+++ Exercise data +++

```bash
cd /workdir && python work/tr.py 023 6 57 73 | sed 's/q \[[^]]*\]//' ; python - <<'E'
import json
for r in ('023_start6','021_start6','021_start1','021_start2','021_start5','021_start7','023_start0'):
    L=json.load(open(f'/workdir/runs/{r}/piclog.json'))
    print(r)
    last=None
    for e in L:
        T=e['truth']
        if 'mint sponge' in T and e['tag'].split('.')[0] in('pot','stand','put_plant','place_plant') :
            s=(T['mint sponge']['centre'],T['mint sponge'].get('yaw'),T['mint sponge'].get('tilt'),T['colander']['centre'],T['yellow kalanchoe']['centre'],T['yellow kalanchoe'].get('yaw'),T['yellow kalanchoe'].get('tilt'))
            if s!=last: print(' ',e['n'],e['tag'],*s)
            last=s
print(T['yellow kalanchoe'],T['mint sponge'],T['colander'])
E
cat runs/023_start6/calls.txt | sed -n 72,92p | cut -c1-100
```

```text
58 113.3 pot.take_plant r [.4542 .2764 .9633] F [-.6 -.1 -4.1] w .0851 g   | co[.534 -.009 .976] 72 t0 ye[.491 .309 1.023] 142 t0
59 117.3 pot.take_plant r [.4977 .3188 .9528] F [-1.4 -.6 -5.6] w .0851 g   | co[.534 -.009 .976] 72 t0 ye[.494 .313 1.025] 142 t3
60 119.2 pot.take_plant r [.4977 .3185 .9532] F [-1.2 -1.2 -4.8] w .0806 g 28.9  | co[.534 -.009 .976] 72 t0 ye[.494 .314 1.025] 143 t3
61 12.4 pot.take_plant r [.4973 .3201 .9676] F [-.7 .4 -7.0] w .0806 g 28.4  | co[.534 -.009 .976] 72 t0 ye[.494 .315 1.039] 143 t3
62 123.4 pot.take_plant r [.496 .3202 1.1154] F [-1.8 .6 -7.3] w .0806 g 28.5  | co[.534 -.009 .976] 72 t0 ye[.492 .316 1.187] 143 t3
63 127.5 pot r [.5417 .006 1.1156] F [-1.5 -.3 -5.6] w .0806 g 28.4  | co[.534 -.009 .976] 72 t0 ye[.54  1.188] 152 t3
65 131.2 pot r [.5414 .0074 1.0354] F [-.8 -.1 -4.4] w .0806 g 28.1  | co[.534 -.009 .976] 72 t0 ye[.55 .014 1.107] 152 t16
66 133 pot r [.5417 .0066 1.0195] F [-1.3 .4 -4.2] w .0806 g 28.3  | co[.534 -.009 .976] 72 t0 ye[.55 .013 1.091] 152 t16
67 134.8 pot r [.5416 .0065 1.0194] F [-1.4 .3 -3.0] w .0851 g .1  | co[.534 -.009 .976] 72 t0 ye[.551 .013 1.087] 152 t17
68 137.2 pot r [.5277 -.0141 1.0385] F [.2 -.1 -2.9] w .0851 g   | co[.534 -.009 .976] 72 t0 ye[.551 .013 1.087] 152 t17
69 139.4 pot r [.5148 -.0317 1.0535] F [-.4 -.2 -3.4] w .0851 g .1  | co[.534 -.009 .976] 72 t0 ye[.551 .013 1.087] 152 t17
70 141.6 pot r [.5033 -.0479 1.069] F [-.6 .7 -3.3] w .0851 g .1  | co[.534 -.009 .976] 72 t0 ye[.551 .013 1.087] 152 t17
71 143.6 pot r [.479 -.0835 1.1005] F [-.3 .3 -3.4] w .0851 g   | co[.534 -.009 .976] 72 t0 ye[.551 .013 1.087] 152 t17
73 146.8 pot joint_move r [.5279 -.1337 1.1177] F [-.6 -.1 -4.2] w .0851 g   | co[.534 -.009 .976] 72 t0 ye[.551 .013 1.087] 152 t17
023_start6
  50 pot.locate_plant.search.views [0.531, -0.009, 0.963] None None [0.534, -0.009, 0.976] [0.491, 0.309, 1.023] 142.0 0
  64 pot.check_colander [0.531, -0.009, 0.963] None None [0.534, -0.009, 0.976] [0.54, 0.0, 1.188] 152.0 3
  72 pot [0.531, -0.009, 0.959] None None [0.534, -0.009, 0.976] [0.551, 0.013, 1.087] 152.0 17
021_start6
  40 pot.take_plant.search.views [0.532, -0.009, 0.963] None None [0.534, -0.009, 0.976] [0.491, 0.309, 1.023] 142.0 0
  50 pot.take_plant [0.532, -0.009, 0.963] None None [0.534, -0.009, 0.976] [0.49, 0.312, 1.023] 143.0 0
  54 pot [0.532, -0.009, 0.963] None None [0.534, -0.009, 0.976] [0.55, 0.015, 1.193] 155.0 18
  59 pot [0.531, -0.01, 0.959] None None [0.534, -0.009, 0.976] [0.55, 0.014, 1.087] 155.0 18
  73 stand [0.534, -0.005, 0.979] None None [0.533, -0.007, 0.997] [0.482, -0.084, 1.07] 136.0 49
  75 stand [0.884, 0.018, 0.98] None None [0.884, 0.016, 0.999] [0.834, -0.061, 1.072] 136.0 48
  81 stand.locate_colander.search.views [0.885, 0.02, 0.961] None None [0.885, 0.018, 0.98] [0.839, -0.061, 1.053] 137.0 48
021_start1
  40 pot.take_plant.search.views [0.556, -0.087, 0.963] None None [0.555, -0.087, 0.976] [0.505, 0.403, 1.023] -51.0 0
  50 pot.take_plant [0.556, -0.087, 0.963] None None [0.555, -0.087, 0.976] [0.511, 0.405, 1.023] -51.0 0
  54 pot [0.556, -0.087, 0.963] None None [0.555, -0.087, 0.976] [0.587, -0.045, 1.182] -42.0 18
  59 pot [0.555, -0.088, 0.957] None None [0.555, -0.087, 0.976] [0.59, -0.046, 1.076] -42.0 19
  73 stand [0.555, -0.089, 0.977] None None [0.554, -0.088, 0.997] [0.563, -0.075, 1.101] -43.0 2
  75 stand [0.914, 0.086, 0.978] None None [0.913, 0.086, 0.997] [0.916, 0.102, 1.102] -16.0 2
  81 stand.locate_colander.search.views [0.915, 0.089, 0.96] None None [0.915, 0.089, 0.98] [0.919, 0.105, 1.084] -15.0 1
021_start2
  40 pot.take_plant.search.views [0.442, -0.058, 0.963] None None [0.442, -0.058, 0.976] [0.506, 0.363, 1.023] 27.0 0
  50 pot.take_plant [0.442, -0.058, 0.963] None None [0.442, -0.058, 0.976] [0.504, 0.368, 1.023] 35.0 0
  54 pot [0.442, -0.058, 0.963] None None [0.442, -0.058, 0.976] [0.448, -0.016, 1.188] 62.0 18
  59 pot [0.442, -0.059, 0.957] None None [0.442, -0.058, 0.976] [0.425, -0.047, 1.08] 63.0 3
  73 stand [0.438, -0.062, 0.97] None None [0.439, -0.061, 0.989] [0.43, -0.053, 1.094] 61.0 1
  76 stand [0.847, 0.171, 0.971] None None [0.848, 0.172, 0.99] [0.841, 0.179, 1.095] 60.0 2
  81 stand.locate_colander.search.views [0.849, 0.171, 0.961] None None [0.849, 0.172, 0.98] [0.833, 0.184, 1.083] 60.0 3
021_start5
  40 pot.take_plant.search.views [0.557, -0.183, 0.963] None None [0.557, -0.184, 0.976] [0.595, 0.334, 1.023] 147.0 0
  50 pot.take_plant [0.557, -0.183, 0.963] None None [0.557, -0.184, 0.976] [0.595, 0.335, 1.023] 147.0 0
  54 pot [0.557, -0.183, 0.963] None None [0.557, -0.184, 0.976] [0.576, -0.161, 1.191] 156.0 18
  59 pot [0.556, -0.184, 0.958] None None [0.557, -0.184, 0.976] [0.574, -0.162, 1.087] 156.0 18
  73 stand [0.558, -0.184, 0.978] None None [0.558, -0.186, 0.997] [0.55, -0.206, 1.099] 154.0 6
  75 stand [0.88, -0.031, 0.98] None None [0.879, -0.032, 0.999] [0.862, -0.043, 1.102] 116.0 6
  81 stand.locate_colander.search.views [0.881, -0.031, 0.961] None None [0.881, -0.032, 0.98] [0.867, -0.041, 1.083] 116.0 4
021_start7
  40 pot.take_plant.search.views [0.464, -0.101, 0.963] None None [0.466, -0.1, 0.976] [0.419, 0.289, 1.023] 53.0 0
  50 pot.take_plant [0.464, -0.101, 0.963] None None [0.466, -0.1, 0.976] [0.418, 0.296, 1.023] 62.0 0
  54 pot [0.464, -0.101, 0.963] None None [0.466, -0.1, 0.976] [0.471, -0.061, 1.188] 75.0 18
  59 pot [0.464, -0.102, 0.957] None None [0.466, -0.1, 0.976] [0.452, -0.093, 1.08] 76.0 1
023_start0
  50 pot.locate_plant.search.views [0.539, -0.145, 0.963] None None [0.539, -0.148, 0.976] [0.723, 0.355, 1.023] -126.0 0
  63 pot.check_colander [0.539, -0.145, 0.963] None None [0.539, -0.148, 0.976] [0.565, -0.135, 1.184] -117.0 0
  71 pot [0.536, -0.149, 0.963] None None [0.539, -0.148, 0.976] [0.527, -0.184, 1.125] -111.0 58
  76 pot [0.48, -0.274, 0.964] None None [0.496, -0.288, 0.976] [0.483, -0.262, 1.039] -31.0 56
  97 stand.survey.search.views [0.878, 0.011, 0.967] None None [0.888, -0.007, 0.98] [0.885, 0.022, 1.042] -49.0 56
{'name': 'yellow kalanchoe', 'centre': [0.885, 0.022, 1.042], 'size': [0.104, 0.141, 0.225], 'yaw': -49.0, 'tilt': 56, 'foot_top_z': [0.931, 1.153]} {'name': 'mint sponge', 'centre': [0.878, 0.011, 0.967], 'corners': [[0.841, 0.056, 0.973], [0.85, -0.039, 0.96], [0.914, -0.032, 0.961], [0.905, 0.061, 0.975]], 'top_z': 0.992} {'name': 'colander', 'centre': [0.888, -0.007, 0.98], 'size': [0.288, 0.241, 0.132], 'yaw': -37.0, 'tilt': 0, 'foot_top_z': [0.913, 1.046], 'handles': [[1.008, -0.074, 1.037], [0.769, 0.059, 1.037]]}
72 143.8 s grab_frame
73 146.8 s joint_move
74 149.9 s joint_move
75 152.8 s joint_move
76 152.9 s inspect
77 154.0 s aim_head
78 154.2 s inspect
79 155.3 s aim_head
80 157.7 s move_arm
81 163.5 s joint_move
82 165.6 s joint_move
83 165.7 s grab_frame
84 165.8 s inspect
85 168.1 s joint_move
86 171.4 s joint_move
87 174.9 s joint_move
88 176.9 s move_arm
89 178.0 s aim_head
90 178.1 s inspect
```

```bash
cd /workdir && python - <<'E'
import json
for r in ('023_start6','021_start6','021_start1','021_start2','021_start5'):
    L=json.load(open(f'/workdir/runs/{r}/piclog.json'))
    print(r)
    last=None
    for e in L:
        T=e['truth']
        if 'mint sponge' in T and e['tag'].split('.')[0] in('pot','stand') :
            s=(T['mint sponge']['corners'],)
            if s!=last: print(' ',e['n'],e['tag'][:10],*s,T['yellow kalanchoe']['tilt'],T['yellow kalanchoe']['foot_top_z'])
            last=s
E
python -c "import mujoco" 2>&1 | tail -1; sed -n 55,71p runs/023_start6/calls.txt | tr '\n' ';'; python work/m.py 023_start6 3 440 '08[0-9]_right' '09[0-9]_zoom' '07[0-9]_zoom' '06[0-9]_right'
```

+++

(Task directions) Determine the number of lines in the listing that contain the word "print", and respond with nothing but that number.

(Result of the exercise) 5